Every fall, parents share back-to-school photos of their children's smiling and excited faces. My son Ben's first day of preschool photos show a different story. His face did not say I do not want to attend school today ; it said I do not want to attend school ever .
His dad said it was just a phase and he would be over it soon. But I saw it differently. A mother's intuition, perhaps.
For my son and many of the approximately 1 in 36 children in the U.S. on the autism spectrum (ASD), school is more of a challenge than a celebration.
He tolerates it but struggles with the expectations, pace, and pressure. Ben began preschool with a pending autism diagnosis. I initially raised a mild concern with the pediatrician after noticing we "missed" milestones like crawling and walking.
But I convinced myself I was overthinking it because he would make them up within weeks of the doctor's visits. He could communicate his needs, albeit one word at a time. Eat, hungry, up, out , puppy " Maisy ," and his personal favorite, "no thanks.

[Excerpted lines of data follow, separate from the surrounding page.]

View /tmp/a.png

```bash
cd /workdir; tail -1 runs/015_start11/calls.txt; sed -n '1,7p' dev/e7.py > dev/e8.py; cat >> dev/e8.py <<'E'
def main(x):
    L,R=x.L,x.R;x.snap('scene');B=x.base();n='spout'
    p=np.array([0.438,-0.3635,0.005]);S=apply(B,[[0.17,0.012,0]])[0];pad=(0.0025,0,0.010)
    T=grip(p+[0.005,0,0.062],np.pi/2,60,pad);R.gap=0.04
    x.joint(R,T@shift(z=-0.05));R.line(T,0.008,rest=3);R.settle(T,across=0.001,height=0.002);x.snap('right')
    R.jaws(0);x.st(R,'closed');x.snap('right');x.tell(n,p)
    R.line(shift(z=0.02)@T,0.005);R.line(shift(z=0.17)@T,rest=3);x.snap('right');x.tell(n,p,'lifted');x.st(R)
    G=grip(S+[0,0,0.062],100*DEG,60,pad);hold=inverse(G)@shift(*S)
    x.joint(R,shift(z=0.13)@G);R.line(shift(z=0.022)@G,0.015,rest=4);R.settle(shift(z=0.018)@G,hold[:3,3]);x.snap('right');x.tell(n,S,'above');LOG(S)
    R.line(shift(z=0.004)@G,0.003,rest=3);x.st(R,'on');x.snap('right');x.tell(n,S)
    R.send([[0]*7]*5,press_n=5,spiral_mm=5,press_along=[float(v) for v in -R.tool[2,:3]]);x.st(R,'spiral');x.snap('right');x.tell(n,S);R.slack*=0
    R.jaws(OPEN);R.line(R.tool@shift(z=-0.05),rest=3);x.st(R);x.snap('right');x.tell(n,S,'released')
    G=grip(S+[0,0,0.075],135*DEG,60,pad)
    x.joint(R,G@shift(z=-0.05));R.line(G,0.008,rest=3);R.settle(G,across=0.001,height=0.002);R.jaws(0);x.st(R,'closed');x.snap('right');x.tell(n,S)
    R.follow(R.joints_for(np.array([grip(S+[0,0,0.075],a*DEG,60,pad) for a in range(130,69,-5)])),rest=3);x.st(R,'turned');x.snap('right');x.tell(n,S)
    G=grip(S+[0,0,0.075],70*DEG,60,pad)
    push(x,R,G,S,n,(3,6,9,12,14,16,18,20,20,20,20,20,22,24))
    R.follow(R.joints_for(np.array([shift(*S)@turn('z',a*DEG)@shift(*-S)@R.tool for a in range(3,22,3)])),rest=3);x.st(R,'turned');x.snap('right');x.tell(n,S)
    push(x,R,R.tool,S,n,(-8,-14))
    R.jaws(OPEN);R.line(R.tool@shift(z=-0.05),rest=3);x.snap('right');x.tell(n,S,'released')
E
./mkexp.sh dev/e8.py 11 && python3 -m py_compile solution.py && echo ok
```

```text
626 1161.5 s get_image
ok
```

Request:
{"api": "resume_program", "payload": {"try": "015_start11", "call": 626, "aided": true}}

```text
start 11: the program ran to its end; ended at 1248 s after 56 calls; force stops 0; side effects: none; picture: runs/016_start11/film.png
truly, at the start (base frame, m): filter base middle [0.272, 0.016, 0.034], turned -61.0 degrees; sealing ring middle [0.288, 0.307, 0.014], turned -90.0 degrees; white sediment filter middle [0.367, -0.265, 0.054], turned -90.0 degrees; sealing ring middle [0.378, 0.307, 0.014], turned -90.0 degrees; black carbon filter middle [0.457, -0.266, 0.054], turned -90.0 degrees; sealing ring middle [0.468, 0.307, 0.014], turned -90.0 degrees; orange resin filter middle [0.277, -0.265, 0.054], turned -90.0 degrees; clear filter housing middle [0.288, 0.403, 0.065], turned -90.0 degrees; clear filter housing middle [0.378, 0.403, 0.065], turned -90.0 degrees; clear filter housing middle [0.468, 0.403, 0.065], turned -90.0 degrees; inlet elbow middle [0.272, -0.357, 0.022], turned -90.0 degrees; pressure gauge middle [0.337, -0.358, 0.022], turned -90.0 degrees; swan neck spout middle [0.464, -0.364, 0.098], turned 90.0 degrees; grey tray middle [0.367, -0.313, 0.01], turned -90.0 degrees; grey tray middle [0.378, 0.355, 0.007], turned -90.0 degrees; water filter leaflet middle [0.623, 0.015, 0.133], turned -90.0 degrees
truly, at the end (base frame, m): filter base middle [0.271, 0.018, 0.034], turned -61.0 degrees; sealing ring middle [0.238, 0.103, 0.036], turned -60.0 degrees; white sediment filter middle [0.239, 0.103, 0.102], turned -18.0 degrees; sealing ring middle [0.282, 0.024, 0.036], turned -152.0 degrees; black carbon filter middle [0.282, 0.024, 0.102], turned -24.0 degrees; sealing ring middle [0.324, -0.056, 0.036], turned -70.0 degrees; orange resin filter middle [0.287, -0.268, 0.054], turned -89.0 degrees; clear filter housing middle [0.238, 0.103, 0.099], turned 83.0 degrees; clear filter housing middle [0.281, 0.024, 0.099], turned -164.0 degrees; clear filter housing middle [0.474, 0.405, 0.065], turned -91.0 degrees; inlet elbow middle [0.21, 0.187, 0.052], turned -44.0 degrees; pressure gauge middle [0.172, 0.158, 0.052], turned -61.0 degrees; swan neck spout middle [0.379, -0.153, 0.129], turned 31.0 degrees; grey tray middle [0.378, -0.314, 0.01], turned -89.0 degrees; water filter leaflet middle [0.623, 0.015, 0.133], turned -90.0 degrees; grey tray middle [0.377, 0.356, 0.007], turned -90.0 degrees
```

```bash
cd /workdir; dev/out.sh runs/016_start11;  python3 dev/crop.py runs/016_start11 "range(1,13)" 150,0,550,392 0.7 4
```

" It's called echolalia, and toddlers with ASD can stay in that stage longer than others, sometimes forever, and sometimes with non-verbal children, not at all. But then he started to read at two years old. We were impressed and particularly interested in what he was reading.
He had little inclination towards books but read construction signs, game instructions, and recipe ingredients. He would recognize and remember words but couldn't spell them. Ben is smart a.